"Oh yeah, poof up that hair a little more girl, grasp that eighties look, work it, work it!" One last look at the mirror... "Big earrings... check. Bright eye shadow... dazzling! Little cleavage... scandalous. Foo Foo Juice... oh, I almost forgot!" I spritz myself twice with my tantalizingly scrumptious perfumé and TA DA!! "Let's go kick some honey buns!" Yup... got a little "Mulan," the movie going on.
"Let's strut this joint shall we?" My walk's gotta have a spring to it. Skip enough and that mane of mine gets that rhythm that POPS. "Bounce curls, BOUNCE! Yeah.. you too bubble butt, do a little hick-up for mommy. Girls!!! You better not get lazy on me... perky and playful! Gotta shine up this gloom." I sashay my way to class, sit front and center at the end of the table, give my lips a taste of that liquid morning gold: Grande toffee nut, caramel, soy latte. "SUGAR! Go through my veins. Explode orgasmically into my brain. FEED ME! ENERGIZE ME! Give it to me baby, uh huh uh huh!"
"Oh!" By the way. "Good Morning Kat! Good Morning Richard! Good Morning..." I tap my foot through the timed session and glaze my eyes over on behalf of saving battery. ZIP! "Bye, Bye stuffy cage, hellllllooooo freshly baked fun! Well, for thirty minutes..." I grab my extravagant lunch and high-tail it to secretary life.
Tick Tock. Tick Tock. "Arts and Sciences, this is Kayla, how may I help you?" My fingers find the volume on the radio, "Girl's just wanna have fuu-uun! Now we're talkin!" File, File, head bob. Copy, Copy, spin. Sign, Sign, Shake! Ring, Ring, "On my FINGER! HAHA!" I open the front door and plunge head first into the enticing crowd. "Let's get out of here... where you taking mother... ice ice baby... Yeah It's too cold."

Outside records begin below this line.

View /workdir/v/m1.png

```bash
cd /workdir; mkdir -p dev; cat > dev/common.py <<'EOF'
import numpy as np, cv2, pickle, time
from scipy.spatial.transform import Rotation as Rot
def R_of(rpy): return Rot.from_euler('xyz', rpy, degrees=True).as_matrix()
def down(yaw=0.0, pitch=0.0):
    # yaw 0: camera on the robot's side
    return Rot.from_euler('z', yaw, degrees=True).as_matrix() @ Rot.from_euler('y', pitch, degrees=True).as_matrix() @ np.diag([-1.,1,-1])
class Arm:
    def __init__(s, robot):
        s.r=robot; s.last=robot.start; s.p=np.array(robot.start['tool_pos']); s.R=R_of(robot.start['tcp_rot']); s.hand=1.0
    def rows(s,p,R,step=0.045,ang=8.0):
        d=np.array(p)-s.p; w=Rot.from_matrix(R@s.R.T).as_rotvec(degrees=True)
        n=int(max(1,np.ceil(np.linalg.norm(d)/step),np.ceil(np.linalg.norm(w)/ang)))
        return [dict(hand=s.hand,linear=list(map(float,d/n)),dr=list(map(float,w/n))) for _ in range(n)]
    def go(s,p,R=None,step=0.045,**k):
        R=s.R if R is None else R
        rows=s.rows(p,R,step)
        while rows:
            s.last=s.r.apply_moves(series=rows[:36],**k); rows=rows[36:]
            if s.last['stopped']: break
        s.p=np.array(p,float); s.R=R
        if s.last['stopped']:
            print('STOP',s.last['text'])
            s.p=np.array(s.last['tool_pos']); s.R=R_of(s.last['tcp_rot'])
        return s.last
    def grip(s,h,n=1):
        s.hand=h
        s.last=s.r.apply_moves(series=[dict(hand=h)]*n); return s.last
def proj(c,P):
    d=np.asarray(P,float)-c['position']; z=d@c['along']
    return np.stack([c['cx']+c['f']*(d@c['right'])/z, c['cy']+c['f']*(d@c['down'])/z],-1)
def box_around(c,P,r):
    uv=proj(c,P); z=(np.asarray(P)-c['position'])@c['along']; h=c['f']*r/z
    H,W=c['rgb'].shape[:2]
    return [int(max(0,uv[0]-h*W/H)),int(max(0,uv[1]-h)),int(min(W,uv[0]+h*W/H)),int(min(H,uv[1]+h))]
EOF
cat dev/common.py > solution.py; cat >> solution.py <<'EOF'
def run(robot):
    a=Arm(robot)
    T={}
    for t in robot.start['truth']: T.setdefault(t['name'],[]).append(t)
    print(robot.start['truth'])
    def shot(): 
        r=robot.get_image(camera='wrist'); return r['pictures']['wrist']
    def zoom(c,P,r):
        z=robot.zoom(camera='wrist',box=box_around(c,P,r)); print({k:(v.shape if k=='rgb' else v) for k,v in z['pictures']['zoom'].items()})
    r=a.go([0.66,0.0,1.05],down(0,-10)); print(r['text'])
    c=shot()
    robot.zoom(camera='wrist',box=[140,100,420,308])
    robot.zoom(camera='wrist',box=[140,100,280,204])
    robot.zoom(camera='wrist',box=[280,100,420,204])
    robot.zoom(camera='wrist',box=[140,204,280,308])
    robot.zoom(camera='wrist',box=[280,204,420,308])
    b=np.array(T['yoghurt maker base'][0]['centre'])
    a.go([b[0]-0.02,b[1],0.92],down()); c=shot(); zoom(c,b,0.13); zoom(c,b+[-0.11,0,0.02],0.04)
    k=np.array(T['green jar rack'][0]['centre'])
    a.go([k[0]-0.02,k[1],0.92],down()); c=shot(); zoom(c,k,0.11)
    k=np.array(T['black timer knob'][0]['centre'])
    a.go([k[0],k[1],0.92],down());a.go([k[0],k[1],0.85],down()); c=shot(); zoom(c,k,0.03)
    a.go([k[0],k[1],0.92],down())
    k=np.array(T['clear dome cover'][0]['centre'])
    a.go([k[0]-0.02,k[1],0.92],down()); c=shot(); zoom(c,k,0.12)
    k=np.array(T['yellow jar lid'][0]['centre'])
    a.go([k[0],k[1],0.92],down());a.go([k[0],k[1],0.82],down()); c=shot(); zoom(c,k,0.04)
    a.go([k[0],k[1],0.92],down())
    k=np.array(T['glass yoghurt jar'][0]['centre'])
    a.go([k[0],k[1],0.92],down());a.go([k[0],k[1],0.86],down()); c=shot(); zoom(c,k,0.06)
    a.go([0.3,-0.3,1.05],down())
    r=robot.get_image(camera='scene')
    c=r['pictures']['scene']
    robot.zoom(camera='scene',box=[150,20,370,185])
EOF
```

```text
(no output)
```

As my chattering comes to an end, my tummy growls. Round the cafeteria food; dull, dreary... oh but what lovely cookies. Pace myself, look for opportunities... and who might that be in front of me? "Oh yes, Richard's gonna get it." I tip toe behind him while he's twaddling in line. One. Two. THREE! Squeeze both sides! CURPLAT!!!
"Oh Shit."
Noodles paint the carpet and Richard adorns a rather bewildering stare.
"Oh Poo... I'll clean it up."
The UC is stifling. A spoon clanks against its plate. Snicker, Snicker, get my pink face on. Point, Point, smile back. Joke, Joke, resume my bounce.
I think the language completely captured the sporadic lifestyle. I liked how quickly it transitioned in order to show this. I also really enjoyed the honesty of viewing the self! great job!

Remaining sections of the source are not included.